Bahkan Listyo juga mengaku banyak tersenyum ketika menyaksikan sejumlah video di TikTok, khususnya yang berkaitan dengan kritikan masyarakat terhadap institusi yang tengah ia pimpin saat ini.
“Jadi kenapa tadi saya sampaikan kalau lihat TikTok saya tersenyum sendiri karena memang buat saya kritik dan evaluasi itu bagian dari memperbaiki diri dan memperbaiki institusi,” terangnya.
Dalam pertemuan ini, Jenderal Sigit disuguhi sajian makan khas Melayu di ruang makan asrama pesantren. Jenderal Sigit juga menyerahkan santunan kepada lima perwakilan anak yatim. Adapun santunan itu berjumlah 200 paket. Isinya adalah tas sekolah, buku tulis, pensil, pulpen, rautan, kotak pensil, penggaris, penghapus, dan pensil warna.
Mereka yang menerima bantuan adalah santri yang belajar di Pesantren Nurul Azhar dan masyarakat yang tinggal di sekitar Pesantren Nurul Azhar. Selain anak yatim, ada juga yang merupakan anak dari keluarga miskin dan membutuhkan bantuan biaya pendidikan.

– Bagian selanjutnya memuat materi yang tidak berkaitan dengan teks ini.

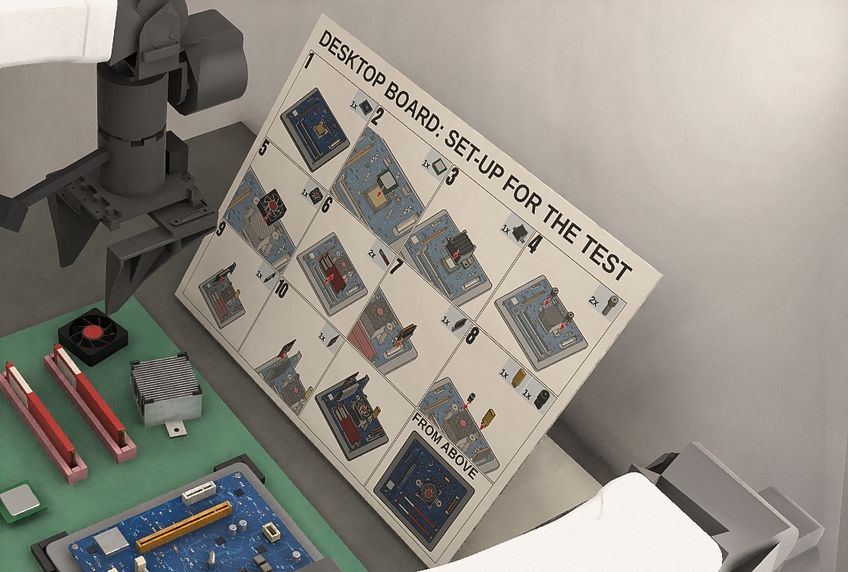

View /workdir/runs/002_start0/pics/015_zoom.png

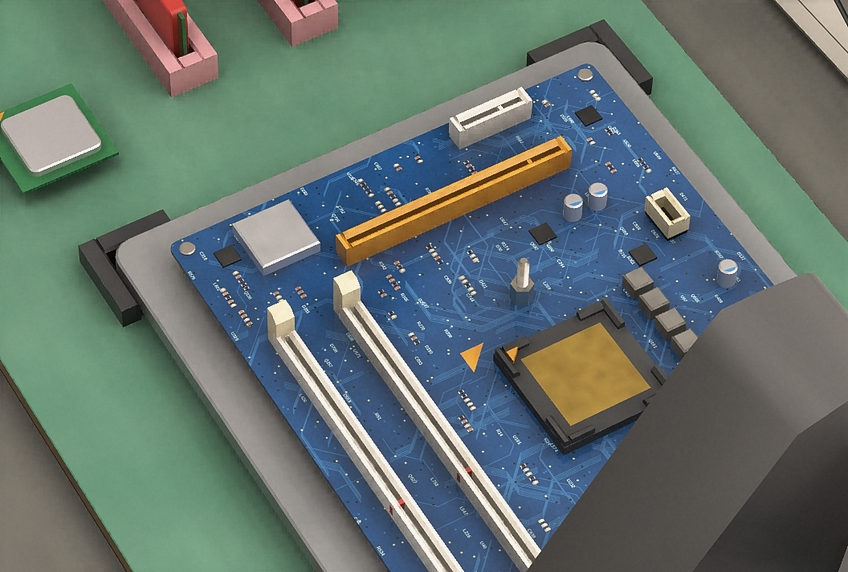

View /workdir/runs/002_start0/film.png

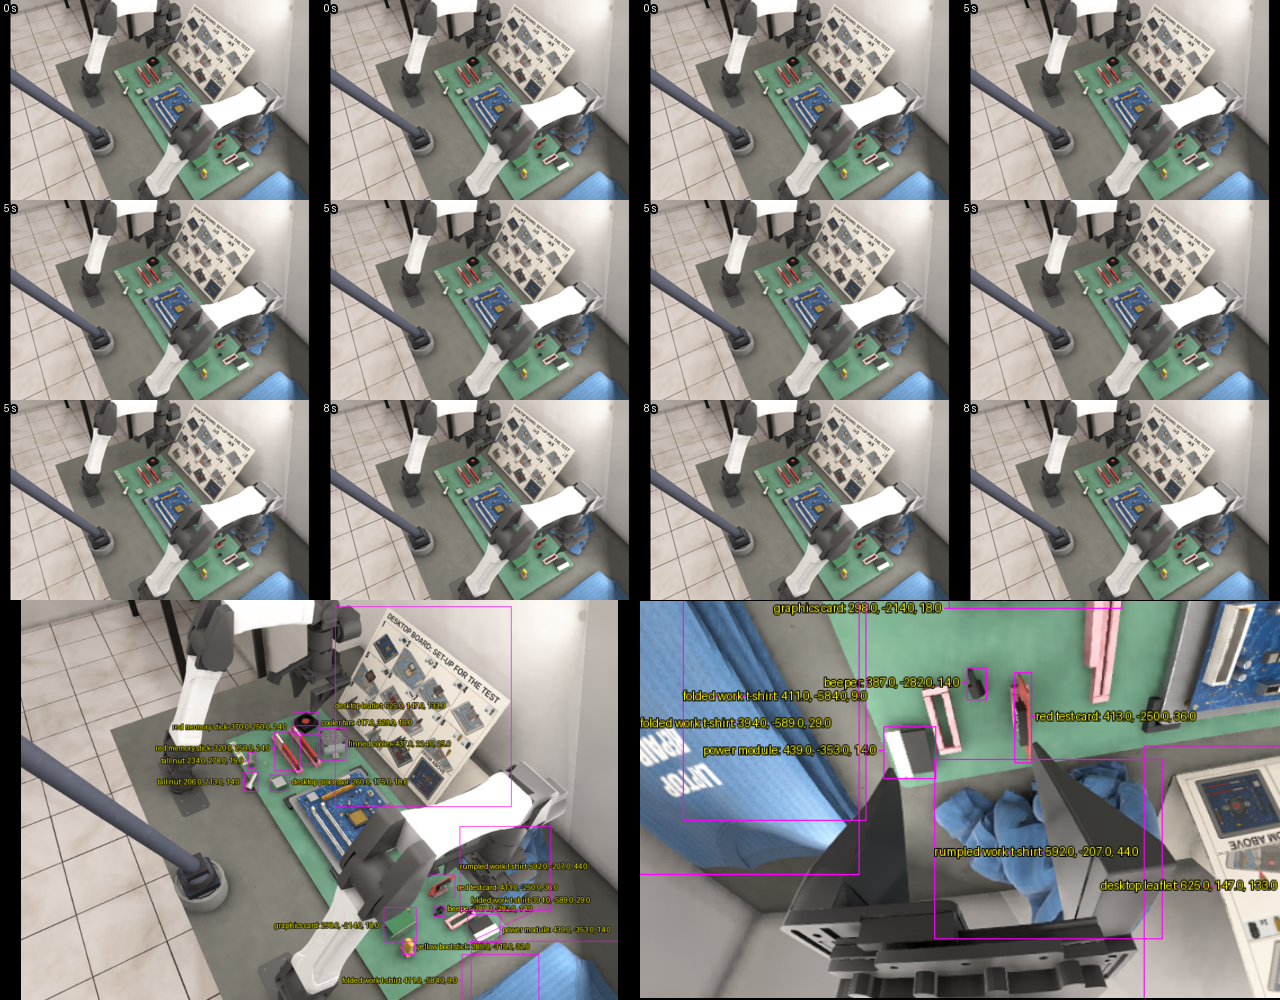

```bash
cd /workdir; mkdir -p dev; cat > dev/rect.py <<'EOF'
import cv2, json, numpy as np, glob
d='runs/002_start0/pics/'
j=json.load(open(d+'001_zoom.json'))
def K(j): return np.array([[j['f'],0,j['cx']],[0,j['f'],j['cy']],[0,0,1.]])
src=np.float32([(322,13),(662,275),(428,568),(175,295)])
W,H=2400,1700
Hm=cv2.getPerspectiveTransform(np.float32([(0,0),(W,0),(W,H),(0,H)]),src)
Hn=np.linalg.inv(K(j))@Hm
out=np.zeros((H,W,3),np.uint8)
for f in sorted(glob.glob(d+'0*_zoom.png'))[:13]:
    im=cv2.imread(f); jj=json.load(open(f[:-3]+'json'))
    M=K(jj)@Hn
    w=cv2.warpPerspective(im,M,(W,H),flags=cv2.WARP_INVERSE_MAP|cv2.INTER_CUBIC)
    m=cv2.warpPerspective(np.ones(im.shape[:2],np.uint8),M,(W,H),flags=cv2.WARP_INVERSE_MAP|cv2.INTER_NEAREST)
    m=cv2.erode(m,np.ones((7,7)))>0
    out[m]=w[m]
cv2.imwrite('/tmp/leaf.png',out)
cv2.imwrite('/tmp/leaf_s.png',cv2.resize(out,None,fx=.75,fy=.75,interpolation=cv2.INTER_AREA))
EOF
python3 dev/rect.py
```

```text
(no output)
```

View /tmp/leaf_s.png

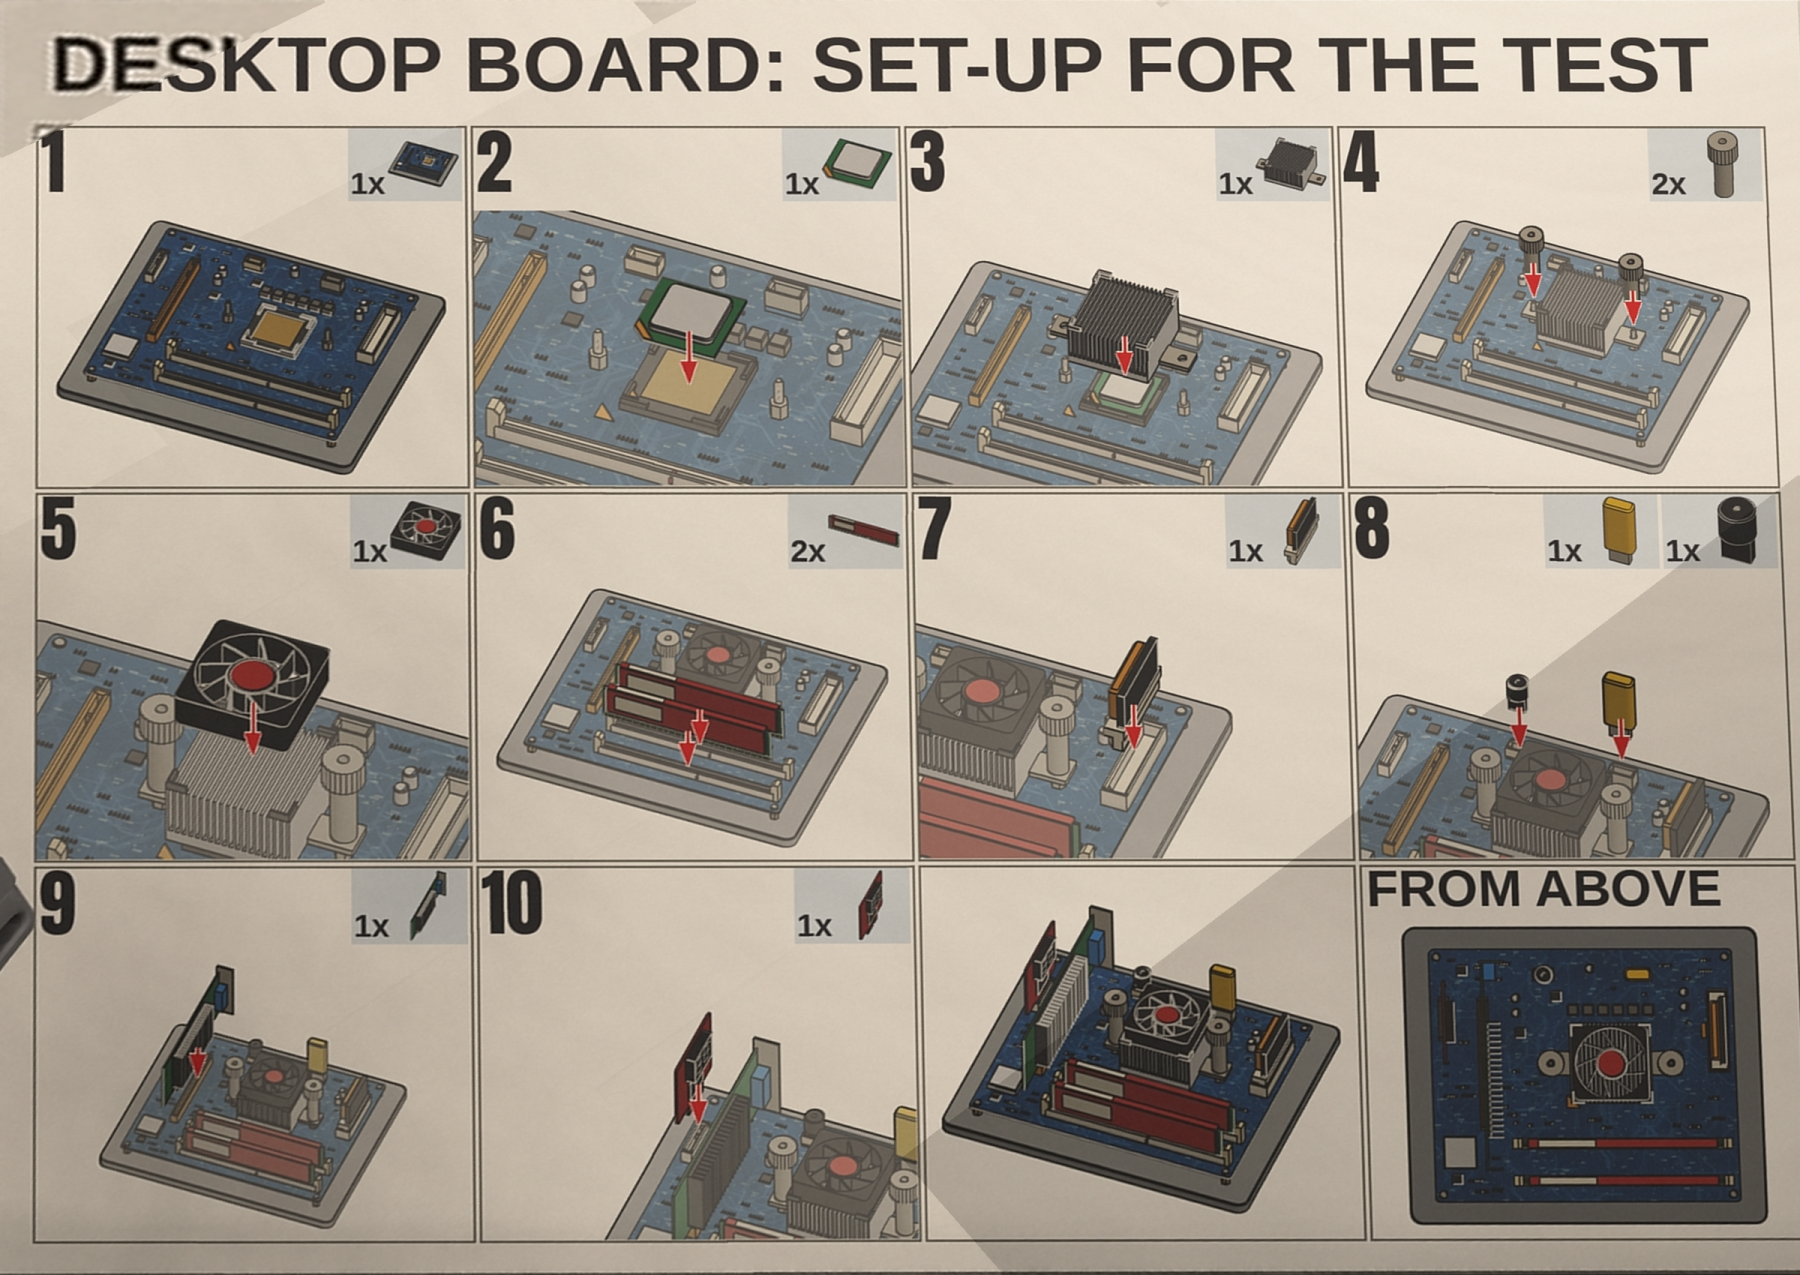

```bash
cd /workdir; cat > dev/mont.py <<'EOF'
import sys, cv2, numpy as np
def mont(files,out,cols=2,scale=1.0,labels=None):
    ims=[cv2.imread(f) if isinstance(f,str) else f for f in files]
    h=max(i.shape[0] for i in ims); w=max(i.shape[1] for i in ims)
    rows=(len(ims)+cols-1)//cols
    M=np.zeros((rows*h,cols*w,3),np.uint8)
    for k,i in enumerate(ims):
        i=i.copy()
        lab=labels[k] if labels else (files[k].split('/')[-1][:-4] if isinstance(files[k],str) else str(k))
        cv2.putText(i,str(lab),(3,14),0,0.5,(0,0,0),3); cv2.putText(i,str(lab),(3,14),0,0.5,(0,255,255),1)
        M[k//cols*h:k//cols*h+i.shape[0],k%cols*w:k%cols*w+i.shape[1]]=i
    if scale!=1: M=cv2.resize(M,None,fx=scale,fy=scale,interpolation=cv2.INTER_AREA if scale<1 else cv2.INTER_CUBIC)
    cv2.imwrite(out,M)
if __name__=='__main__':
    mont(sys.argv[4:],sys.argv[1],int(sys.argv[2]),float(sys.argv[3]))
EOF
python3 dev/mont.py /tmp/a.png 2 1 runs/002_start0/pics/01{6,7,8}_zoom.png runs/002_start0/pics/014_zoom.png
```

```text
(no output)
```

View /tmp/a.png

Terakhir, Kapolri pun menyampaikan ucapan terima kasih atas antusias dan suksesnya acara tersebut. Ia berharap silaturrahmi semacam ini tidak lekang oleh waktu, namun terus dapat dirajut di kemudian hari sebagai komitmen kebangsaan secara kolektif menjaga keamanan dan ketertiban masyarakat.
“Terima kasih atas pertemuan sore hari ini. Mudah-mudahan ini menjadi pertemuan yang terus akan melekatkan kita semua, melekatkan hati kita untuk terus bisa bersama-sama bekerja, melakukan yang terbaik untuk negeri kita tercinta ini,” pungkasnya.
Turut mendampingi Jenderal Sigit, Irwasum Polri Komjen Dedi Prasetyo, As SDM Kapolri Irjen Anwar, Kadivpropam Polri Irjen Abdul Karim, Kadivhumas Polri Irjen Sandi Nugroho, Kakorlantas Polri Irjen Agus Suryonugroho, dan juga Kapolda Riau Irjen Hery Heryawan.